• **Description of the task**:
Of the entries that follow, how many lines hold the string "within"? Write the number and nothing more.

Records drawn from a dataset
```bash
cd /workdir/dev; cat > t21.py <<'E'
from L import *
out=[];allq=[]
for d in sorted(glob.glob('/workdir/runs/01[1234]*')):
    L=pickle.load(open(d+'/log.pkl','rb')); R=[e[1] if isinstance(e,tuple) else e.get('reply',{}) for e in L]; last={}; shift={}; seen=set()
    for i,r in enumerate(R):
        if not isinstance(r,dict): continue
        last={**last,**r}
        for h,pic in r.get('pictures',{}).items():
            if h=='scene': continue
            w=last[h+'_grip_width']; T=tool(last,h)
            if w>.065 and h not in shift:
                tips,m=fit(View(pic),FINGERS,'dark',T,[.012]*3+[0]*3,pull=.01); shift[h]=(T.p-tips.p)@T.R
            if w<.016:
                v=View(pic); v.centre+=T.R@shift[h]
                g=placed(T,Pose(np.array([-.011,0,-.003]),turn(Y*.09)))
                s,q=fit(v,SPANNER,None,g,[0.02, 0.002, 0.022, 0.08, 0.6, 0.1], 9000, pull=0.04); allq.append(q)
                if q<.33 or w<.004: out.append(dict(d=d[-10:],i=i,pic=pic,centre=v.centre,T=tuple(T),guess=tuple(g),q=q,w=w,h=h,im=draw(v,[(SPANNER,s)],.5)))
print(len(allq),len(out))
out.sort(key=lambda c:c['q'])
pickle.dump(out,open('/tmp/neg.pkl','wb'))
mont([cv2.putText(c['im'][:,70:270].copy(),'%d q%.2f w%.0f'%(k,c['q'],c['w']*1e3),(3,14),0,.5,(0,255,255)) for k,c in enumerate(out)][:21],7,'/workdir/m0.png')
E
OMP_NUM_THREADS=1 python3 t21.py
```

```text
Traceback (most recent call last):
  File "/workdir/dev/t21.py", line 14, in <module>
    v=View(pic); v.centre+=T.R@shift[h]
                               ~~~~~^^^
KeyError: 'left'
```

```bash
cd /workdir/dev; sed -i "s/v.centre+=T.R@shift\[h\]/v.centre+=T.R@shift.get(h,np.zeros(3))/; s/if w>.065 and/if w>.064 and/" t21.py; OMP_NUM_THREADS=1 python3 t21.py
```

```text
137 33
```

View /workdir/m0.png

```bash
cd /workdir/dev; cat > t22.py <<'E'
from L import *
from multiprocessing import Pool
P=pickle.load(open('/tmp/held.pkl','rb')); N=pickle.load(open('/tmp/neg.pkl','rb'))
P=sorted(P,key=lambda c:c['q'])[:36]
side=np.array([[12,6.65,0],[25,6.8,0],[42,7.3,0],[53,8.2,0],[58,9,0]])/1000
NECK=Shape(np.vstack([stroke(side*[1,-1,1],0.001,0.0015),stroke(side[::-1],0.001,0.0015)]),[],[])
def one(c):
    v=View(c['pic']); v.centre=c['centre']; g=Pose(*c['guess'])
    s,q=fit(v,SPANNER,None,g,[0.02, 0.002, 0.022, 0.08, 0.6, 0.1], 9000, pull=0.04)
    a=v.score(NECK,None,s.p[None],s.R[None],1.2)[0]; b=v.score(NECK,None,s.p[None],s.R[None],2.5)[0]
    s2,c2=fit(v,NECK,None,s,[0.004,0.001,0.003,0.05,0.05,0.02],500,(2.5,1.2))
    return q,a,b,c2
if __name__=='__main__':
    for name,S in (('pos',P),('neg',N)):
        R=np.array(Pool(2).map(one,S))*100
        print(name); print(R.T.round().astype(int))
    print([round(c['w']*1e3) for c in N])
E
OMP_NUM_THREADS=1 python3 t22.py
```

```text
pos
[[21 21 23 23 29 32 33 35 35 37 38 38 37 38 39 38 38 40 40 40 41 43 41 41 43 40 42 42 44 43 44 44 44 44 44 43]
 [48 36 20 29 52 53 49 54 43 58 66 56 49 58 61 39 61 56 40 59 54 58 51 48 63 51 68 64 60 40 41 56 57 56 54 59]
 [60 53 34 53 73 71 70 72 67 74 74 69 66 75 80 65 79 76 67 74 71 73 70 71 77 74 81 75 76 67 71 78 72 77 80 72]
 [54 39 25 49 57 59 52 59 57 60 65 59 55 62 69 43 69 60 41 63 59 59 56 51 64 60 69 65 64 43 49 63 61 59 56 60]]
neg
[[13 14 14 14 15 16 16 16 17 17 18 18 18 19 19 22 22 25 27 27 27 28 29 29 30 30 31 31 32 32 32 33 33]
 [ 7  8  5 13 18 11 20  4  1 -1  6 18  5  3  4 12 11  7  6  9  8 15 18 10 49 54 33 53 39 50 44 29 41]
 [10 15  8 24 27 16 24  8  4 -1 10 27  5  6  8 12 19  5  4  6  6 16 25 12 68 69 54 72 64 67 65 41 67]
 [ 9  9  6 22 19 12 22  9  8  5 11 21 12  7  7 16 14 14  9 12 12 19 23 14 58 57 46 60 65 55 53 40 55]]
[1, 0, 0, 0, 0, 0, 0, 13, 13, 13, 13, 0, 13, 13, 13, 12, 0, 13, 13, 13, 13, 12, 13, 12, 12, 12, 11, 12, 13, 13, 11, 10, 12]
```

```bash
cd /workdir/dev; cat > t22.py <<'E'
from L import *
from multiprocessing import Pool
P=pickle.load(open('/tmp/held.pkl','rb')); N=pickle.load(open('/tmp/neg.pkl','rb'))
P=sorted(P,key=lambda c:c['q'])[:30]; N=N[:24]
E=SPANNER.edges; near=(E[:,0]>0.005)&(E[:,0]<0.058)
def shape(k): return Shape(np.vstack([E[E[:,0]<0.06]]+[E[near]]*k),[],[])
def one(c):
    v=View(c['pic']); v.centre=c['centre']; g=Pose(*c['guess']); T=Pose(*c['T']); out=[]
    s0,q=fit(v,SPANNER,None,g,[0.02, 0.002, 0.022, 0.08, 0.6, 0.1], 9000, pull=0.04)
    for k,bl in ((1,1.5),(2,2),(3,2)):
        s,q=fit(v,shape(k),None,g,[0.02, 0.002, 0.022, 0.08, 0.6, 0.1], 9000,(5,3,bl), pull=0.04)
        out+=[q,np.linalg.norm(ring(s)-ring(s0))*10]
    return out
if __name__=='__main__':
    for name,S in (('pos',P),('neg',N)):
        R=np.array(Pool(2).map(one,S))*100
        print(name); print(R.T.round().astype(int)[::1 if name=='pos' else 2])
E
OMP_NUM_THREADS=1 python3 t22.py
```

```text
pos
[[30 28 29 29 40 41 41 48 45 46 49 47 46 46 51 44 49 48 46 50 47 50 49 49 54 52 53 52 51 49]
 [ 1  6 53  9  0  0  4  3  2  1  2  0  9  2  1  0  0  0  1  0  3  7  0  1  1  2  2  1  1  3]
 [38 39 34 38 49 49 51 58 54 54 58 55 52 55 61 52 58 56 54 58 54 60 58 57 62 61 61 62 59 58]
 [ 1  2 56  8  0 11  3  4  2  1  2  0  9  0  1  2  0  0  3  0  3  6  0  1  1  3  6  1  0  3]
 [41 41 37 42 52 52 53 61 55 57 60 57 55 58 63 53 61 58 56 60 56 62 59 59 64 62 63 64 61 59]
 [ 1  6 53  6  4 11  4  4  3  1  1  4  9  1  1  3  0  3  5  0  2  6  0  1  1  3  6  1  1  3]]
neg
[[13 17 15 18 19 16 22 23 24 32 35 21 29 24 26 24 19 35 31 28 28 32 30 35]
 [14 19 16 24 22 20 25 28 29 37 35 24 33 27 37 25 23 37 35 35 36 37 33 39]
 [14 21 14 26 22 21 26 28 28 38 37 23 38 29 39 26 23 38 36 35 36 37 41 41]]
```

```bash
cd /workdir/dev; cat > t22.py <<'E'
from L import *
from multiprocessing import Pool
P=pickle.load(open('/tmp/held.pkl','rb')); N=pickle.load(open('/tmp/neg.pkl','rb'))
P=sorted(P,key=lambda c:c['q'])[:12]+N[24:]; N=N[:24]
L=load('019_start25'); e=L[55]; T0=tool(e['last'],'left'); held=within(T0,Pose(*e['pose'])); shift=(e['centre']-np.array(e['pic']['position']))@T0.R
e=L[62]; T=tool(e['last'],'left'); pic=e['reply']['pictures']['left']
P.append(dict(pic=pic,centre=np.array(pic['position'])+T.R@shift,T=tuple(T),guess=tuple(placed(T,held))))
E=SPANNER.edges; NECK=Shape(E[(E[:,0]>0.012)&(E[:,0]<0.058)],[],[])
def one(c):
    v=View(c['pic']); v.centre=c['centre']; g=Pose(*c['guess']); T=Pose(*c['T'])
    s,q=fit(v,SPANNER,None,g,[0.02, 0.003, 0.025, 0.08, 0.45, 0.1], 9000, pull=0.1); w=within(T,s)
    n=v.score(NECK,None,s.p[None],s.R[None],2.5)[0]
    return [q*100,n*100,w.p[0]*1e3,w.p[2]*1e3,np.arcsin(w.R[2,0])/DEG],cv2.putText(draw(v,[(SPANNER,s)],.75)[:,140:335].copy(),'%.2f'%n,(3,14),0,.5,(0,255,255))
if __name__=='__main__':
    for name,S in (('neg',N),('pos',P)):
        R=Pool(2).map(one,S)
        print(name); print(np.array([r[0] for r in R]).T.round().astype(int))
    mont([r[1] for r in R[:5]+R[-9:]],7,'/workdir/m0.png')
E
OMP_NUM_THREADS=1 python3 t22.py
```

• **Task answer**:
2